ABIDJAN — Ademola Lookman had to think about whether he might ever play for Nigeria. He had won the Under-20 World Cup alongside seven players who have gone on to represent England’s senior team, but Lookman is the exception. After long, serious deliberation, he chose the nation of his family heritage over the one of his birth.
Nigeria was always likely to be the easier route to regular international football, but in 2020 Lookman decided to pick England. Now the Africa Cup of Nations might be his route to an extraordinary legacy. “I’m happy I made it,” Lookman recalled last year. “This has been the best decision I ever made.” Hasn’t it just?
The same is roughly true of Lookman’s club career, which too shifted in one excellent judgement call. Wandsworth-born, Peckham-raised and Charlton Athletic-trained, Lookman’s notorious potential had got a little stuck at Everton, RB Leipzig and then Leicester City. He took Atalanta’s offer to move to Bergamo in August 2022, six months after his international switch.
Last season, Lookman scored more league goals than Paulo Dybala, Romelu Lukaku and Dusan Vlahovic and more in the same team as Rasmus Hojlund. One of them subsequently moved to Manchester United for £64m. Lookman will smile wryly and say that he is happy where he is. He is a man at the top of his game. At 26, potential has gone all grown up.
Nigeria had been waiting for Lookman for two years and were quick to make him feel wanted.
He made his debut six weeks later, March 2022, in a 0-0 draw in Ghana and, when Jose Peseiro got the job in May of the same year Lookman was a prime candidate to feature in the next major tournament.
When Taiwo Awoniyi and Victor Boniface pulled out through injury, he became a likely starter.
Peseiro possessed the strongest front three at this tournament before it started and that conclusion has become more emphatic as continental giants have been toppled by a variety of David’s weapons.
Victor Osimhen’s most fervent supporters would describe him one of the top three centre forwards in world football.
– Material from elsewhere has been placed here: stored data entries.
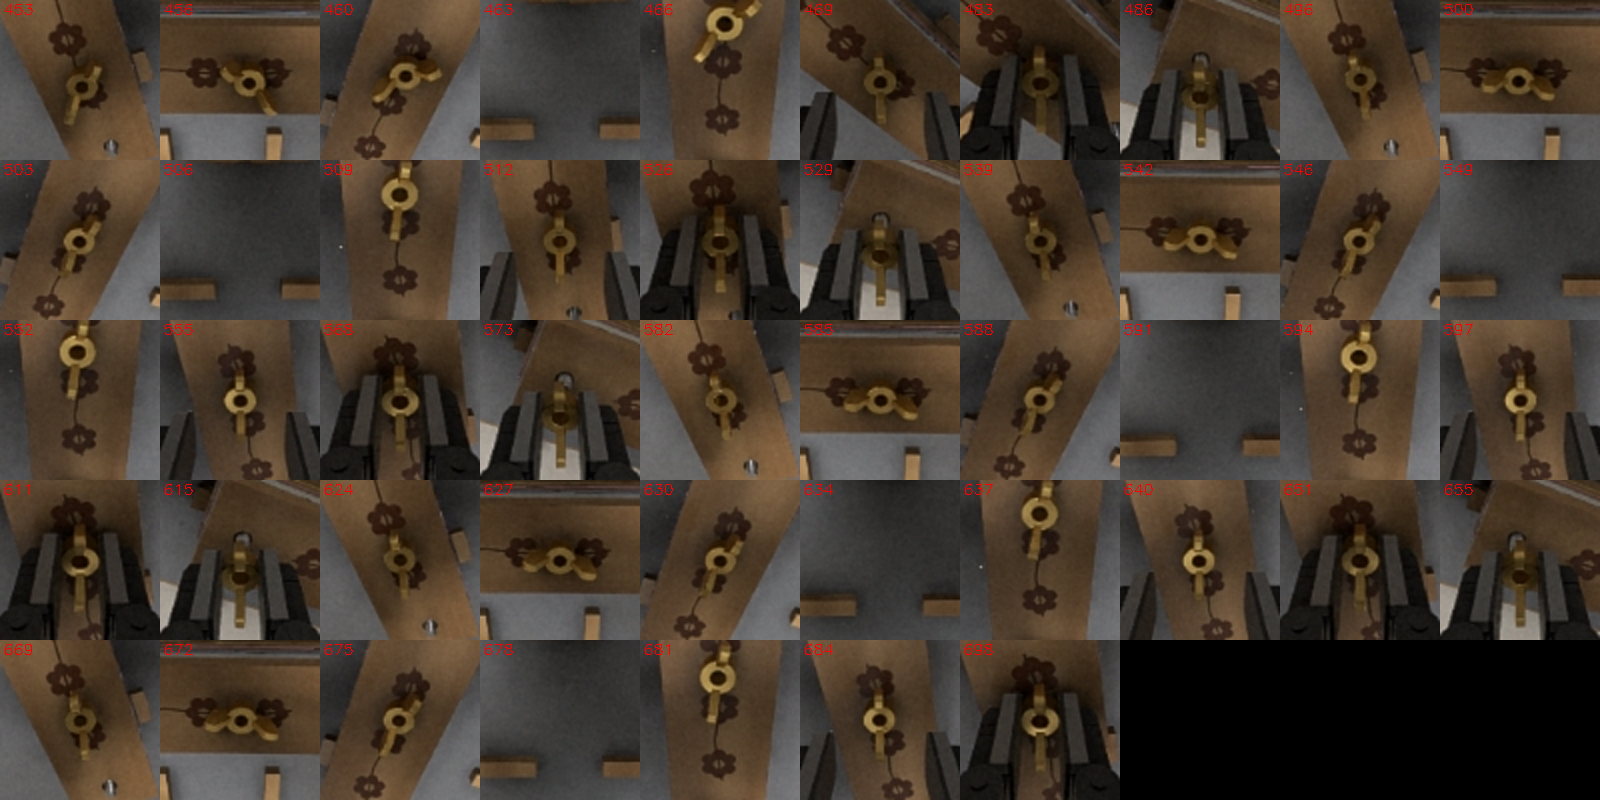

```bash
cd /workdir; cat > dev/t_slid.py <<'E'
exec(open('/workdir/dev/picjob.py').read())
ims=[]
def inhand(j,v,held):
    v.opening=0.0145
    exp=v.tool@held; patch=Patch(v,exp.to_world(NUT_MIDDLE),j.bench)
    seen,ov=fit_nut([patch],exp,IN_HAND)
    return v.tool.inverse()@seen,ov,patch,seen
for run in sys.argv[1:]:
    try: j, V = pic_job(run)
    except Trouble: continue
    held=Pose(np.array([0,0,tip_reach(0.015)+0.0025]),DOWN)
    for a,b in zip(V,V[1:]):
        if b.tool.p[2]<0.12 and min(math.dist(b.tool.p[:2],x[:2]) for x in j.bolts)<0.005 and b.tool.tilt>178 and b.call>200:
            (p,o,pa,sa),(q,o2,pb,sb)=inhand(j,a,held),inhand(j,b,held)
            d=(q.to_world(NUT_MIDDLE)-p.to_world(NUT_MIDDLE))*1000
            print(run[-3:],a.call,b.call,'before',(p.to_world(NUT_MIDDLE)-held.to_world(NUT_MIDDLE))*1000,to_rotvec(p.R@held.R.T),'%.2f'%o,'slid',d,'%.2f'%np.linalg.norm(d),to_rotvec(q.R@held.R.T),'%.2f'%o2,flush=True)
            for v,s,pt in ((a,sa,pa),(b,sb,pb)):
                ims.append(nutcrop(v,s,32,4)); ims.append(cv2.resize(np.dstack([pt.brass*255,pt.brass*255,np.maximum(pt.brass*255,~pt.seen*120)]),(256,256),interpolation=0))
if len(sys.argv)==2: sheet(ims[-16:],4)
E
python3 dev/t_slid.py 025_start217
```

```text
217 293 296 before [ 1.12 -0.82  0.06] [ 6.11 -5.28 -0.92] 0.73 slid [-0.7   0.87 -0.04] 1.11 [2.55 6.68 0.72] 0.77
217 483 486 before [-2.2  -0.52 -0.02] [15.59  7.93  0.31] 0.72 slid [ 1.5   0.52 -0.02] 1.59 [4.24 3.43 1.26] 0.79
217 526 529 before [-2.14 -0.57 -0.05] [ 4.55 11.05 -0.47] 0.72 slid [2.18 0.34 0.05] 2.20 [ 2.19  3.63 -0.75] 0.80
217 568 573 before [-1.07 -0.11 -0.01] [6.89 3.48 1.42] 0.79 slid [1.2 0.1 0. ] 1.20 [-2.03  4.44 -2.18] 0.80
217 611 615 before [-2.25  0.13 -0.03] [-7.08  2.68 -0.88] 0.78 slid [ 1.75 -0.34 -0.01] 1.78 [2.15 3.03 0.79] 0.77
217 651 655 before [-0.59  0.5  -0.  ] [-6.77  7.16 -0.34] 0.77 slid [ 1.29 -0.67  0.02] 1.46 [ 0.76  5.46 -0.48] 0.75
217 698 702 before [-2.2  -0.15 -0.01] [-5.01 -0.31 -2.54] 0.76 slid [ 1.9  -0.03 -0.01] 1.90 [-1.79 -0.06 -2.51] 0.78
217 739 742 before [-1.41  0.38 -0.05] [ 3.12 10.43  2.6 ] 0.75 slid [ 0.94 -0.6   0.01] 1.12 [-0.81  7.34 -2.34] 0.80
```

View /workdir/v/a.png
Moses Simon has always been a bundle of pent-up possibilities, although he is at Nantes because it has never burned with a steady flame.
Both of those have been supporting actors to Lookman’s excellence. He has scored all three of Nigeria’s knockout goals and the Super Eagles are better than anyone else at getting to semi-finals of the Africa Cup of Nations. It’s usually there that they run into better sides or their own incompetence. Only the latter may scupper them now.
The goal that eliminated Angola was supreme, a collection of technically and aesthetically beautiful elements that combined to break through stupor in stifling heat, like the perfect cocktail on a summer’s day.
Simon broke clear of a challenge he always seemed second favourite to win. Osimhen’s movement took two Angolan defenders into danger like Hamelin’s soundtrack.
Lookman finished with absolute composure with his left foot, high into the net, and then ran away with an expression that said “Fuss? What’s that about?”.
Part of the charm is that Lookman offers such flexibility and positional versatility that this Nigeria team needs.
With three central defenders, wing-backs and two passing central midfielders, the ball usually ends up out wide with Osimhen screaming for a cross or being worked infield from a similar position.
In that scenario, Lookman can be the free man – he started Serie A matches in five different positions last season. Osimhen is the penalty box presence. Simon is the winger. Lookman is whatever you want him to be.
All around this team, glorious happenstance is building to make them the most likely winners of Afcon for only the second time since 1994, a wretched record given the depth of their resources. Nobody personifies their hopes more than Lookman.
Three years ago, he was an England hopeful and a RB Leipzig player on loan to Fulham. Three months ago he had two handfuls of senior caps and a handful of dreams. Everything since has justified everything else: the best decision of his life.